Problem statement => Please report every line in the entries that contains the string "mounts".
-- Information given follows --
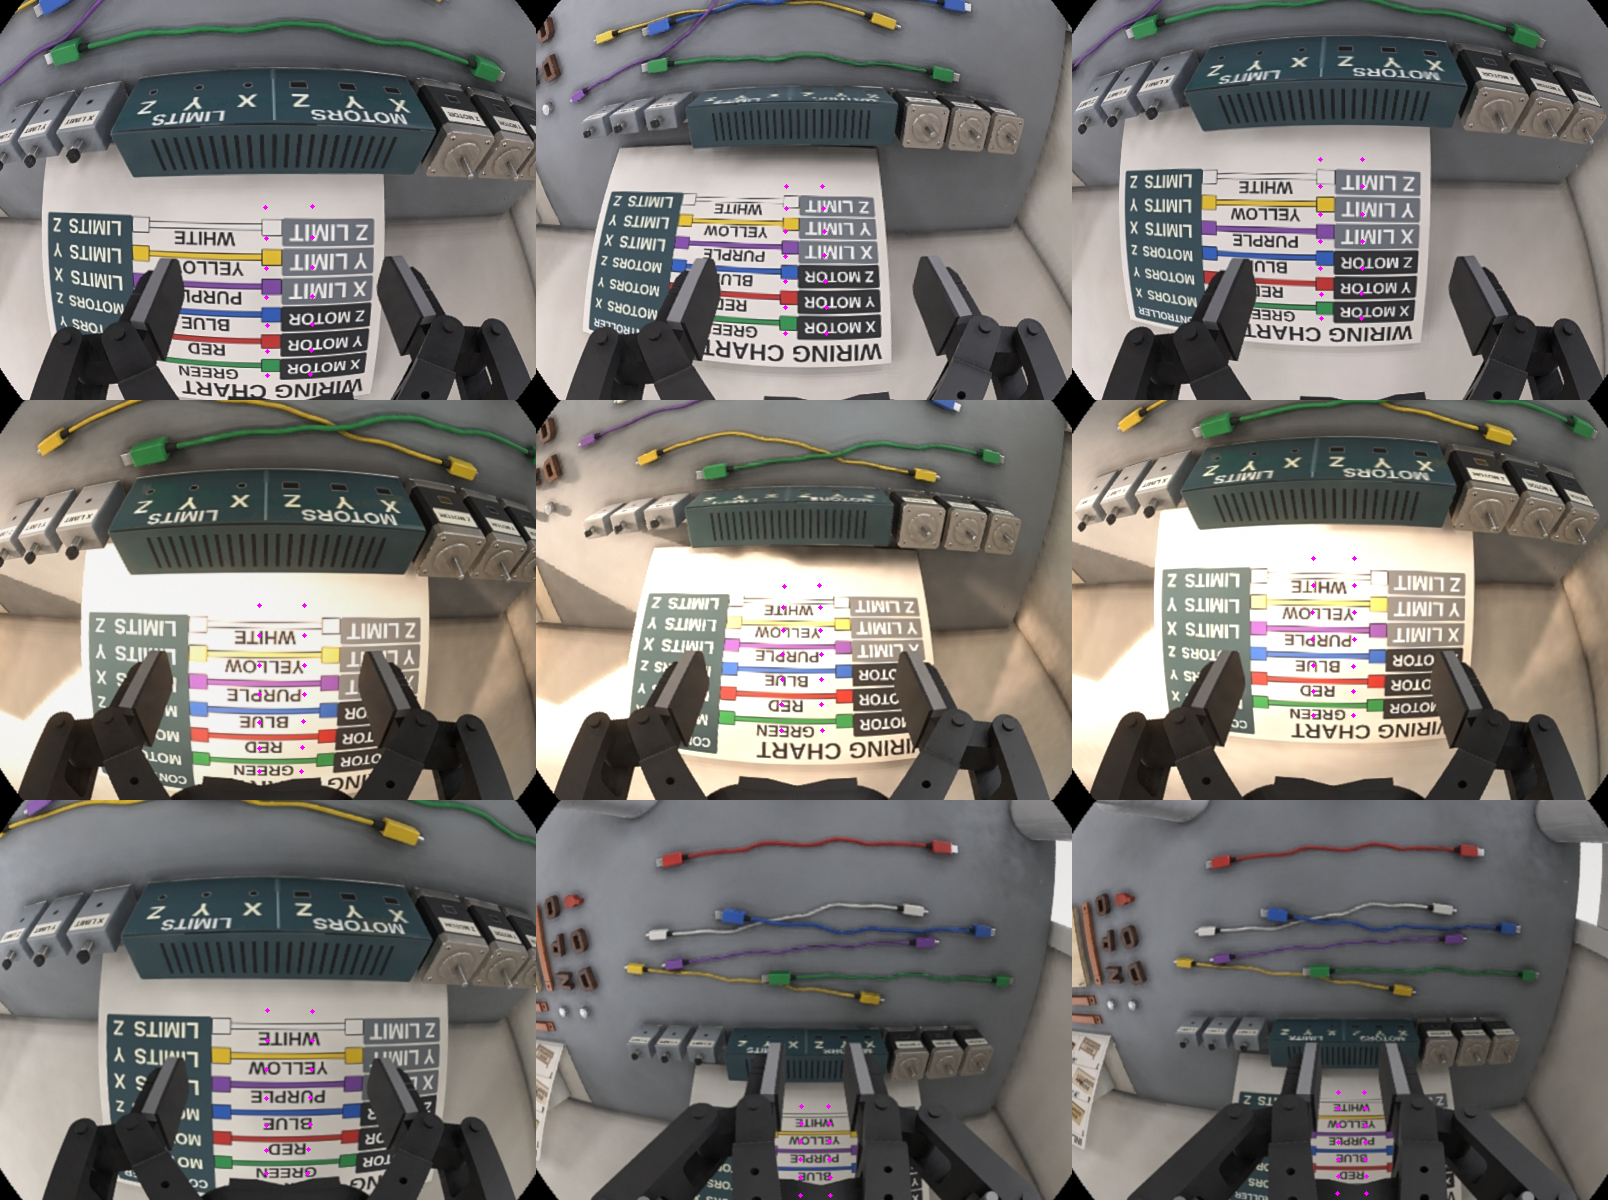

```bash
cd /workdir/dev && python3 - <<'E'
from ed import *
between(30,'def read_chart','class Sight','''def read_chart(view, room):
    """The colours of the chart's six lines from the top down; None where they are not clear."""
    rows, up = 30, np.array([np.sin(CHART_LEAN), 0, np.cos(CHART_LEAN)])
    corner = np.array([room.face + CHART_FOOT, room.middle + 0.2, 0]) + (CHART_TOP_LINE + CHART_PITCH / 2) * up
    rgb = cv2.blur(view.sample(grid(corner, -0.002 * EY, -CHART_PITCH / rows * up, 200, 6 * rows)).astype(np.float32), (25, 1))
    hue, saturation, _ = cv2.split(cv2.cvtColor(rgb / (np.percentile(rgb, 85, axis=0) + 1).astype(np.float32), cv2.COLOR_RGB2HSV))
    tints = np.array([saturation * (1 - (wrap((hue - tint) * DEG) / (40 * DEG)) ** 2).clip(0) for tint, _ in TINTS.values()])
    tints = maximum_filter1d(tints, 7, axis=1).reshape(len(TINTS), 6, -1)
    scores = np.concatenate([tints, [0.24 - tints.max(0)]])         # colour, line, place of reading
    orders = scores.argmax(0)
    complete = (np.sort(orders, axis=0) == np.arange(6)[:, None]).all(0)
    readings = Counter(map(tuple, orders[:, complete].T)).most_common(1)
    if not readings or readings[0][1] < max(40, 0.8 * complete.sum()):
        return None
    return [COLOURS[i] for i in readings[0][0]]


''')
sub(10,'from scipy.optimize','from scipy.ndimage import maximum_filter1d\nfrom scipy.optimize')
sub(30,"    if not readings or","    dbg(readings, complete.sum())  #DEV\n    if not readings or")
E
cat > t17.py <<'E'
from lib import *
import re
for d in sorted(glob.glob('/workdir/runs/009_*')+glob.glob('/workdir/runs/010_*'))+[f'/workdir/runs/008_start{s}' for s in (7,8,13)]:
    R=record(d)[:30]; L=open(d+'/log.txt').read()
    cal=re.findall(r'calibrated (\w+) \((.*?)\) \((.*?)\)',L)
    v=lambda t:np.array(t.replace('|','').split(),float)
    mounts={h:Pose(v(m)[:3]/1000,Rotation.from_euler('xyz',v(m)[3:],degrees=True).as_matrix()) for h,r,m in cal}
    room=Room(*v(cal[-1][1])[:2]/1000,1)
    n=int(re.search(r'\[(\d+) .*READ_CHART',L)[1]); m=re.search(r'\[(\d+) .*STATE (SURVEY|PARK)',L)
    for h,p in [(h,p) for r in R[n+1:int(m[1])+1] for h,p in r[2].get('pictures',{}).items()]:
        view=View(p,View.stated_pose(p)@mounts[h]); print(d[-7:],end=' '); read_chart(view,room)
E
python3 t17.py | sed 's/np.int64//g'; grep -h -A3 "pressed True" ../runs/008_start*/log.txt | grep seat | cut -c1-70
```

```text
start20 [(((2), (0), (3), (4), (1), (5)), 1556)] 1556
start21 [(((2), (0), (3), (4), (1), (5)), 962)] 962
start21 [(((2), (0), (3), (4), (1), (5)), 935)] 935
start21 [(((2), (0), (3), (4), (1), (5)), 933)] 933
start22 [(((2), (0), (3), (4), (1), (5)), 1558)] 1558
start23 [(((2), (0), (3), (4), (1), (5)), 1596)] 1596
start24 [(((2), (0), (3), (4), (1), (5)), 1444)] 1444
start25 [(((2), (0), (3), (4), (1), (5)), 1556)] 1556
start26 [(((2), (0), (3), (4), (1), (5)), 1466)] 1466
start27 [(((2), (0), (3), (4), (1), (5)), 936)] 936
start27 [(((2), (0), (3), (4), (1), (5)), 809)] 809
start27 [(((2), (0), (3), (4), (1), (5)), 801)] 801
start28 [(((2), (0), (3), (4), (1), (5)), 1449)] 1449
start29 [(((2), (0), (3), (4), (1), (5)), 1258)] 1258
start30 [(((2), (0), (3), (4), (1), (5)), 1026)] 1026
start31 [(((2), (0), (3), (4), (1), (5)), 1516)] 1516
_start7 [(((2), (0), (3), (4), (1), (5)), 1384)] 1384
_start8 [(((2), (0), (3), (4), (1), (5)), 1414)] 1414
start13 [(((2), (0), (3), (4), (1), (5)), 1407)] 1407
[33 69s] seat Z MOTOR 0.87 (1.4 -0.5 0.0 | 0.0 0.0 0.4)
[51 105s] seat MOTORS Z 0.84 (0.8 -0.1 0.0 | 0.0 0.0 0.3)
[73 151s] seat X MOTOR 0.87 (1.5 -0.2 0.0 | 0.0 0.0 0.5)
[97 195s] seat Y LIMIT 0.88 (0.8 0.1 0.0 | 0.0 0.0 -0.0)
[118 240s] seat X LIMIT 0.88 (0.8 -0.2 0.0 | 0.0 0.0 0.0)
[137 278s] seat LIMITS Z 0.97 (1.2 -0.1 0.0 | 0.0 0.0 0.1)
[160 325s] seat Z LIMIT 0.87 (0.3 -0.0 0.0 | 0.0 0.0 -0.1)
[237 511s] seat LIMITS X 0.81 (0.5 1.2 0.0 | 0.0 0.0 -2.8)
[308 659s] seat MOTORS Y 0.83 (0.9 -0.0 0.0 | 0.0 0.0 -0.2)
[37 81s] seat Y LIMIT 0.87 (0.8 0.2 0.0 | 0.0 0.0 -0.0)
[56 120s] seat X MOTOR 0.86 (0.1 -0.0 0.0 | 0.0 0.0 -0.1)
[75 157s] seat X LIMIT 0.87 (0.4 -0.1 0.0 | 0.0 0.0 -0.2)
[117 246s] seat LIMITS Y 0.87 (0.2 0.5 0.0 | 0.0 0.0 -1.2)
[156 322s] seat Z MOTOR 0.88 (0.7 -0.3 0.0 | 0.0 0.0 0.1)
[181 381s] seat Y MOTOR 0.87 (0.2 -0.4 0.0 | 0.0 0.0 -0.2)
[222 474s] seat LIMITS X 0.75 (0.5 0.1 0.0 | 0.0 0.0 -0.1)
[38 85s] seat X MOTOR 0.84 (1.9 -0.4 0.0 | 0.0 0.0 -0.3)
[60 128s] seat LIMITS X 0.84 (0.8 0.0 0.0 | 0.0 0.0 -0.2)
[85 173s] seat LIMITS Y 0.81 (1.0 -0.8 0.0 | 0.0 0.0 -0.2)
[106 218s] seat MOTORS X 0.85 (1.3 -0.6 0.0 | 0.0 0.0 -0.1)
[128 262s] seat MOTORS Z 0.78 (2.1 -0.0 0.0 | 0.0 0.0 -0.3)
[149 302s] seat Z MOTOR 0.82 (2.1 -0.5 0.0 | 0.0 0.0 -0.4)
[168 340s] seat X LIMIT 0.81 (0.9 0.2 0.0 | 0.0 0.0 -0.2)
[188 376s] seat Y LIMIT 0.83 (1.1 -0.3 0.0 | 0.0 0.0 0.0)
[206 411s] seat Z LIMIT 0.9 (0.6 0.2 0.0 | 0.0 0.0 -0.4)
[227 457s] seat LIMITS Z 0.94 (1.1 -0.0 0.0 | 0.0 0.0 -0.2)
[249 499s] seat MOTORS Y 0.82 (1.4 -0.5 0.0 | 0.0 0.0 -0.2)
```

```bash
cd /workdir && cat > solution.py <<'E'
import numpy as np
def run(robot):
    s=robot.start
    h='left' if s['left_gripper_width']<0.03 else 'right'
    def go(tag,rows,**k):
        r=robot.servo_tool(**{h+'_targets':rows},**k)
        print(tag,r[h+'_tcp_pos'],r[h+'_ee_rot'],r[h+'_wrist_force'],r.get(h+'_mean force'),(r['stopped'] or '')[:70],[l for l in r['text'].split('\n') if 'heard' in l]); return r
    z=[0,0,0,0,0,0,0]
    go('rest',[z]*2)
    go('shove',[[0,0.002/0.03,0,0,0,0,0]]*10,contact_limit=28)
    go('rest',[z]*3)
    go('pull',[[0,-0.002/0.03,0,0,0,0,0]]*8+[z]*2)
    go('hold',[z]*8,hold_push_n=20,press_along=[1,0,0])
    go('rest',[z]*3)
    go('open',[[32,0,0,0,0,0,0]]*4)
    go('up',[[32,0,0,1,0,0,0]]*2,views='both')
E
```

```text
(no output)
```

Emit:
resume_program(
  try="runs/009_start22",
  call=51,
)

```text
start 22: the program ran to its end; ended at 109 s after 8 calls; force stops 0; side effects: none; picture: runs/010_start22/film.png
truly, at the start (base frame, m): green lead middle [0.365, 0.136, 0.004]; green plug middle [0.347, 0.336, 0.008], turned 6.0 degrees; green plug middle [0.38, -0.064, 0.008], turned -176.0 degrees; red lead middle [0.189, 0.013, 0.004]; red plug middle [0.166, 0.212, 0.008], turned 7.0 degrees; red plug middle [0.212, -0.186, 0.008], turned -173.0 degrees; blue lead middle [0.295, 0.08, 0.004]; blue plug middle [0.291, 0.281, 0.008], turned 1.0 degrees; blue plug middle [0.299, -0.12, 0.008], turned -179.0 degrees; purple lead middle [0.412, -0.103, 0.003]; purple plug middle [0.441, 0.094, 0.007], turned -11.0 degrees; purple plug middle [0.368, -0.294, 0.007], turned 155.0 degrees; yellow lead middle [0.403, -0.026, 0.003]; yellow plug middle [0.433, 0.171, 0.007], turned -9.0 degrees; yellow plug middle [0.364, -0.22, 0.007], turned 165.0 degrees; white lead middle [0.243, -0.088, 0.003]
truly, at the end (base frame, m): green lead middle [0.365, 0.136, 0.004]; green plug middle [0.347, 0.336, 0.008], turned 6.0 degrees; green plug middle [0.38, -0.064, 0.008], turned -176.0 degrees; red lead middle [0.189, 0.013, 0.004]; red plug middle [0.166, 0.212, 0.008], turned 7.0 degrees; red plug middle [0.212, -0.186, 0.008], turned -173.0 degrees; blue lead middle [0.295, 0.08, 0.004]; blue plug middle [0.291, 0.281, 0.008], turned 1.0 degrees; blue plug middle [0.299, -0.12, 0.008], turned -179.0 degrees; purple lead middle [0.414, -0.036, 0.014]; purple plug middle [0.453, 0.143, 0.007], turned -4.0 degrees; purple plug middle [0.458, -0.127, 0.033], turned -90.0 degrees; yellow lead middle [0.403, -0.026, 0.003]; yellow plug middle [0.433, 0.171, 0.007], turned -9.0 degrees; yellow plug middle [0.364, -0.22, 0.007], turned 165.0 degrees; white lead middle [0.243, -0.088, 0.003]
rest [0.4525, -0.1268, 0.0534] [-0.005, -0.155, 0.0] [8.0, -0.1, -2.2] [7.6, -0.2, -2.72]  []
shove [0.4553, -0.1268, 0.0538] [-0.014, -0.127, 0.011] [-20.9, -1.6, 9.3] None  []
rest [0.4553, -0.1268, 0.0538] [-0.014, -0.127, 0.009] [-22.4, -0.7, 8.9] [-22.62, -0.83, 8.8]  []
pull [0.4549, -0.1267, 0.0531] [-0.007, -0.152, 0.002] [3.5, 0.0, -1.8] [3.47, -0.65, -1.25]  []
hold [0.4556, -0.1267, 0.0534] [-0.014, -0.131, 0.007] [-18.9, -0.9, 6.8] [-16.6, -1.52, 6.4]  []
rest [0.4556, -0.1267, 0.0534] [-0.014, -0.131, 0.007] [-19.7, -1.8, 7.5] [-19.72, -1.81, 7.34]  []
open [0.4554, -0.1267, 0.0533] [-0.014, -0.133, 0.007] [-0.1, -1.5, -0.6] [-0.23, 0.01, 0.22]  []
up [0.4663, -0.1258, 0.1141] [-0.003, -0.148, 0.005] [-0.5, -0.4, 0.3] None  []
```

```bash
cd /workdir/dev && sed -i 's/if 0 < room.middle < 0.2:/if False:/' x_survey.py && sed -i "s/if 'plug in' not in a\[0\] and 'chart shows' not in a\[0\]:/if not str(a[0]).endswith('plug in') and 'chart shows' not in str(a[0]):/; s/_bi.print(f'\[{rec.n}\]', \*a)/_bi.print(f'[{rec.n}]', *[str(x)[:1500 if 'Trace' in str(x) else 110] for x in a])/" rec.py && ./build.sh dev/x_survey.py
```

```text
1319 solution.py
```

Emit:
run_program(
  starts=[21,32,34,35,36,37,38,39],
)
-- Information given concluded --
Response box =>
    mounts={h:Pose(v(m)[:3]/1000,Rotation.from_euler('xyz',v(m)[3:],degrees=True).as_matrix()) for h,r,m in cal}
        view=View(p,View.stated_pose(p)@mounts[h]); print(d[-7:],end=' '); read_chart(view,room)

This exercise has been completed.